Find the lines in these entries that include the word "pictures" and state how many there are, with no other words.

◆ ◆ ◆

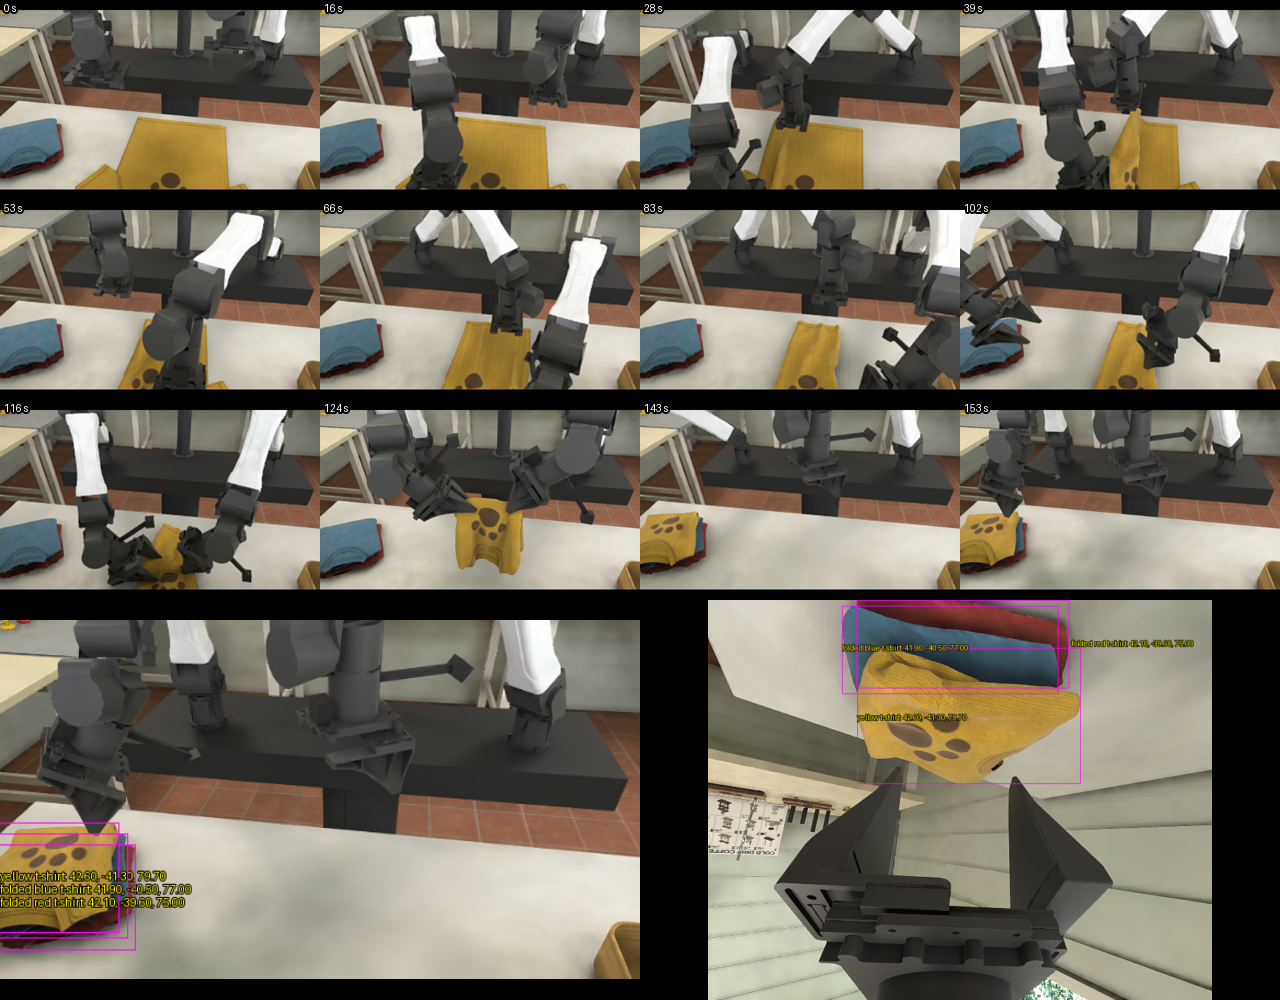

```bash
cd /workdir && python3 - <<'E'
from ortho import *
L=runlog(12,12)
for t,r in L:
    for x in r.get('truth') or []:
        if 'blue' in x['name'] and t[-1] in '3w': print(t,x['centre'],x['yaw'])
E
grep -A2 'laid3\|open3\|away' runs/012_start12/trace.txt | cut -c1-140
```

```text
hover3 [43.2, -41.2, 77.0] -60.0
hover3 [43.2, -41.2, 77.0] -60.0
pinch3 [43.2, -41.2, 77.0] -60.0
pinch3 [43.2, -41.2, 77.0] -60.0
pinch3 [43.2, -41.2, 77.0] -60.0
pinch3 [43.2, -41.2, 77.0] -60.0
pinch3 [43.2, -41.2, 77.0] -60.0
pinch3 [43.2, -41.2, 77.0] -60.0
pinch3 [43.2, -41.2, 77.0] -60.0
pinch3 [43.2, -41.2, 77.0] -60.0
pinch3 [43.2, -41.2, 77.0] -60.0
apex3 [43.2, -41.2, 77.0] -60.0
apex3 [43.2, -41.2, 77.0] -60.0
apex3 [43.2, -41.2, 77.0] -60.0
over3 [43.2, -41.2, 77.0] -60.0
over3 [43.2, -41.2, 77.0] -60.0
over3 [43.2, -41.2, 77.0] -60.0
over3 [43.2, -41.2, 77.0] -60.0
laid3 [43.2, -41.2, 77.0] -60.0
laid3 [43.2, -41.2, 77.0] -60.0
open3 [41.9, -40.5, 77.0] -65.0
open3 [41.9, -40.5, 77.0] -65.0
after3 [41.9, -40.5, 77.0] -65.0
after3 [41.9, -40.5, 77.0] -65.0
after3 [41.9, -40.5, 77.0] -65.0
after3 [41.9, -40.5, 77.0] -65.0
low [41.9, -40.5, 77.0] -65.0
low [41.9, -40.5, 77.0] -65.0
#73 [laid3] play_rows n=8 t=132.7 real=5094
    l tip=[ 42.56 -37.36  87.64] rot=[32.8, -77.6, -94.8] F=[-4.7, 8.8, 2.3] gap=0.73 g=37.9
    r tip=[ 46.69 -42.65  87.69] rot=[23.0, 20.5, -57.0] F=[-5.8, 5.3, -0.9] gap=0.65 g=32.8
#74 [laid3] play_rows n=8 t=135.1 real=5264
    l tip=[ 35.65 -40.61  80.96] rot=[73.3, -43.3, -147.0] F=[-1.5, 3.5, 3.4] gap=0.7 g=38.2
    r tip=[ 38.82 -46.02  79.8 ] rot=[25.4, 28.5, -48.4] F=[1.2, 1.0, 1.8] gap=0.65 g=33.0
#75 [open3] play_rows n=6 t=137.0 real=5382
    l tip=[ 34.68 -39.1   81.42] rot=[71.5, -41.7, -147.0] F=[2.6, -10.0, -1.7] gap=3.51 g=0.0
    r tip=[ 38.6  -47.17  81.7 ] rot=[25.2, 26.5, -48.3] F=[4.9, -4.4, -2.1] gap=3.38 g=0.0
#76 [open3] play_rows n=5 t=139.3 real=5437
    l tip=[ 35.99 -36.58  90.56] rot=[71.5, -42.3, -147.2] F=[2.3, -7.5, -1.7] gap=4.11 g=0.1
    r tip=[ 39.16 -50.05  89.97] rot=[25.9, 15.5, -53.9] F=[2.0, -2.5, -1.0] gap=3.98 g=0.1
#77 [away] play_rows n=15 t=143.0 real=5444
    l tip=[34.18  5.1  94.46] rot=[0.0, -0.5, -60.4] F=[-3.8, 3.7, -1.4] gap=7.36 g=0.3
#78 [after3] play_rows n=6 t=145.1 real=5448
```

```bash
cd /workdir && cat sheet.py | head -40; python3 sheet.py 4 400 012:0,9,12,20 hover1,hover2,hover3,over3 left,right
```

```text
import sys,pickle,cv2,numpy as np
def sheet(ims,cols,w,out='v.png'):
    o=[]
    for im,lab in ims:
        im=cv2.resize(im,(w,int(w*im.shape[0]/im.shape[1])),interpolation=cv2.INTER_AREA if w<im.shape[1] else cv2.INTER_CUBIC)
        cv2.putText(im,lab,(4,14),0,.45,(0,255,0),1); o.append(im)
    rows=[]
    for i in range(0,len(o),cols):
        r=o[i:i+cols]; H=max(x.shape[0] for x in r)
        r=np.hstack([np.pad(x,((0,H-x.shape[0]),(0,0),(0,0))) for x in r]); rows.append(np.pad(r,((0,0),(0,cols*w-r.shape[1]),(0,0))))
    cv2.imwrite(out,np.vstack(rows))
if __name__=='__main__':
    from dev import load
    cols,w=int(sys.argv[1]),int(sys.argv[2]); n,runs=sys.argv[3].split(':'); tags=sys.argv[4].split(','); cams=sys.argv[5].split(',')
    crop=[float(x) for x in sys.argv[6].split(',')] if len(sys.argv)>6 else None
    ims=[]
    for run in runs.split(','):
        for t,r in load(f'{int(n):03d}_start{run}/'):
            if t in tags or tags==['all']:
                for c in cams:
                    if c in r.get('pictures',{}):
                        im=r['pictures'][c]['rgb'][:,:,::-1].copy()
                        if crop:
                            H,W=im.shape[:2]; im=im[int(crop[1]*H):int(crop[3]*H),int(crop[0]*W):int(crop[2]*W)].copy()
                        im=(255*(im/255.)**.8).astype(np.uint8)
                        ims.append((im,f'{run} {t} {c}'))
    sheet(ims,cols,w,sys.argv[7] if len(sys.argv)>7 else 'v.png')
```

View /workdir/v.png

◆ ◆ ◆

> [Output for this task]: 2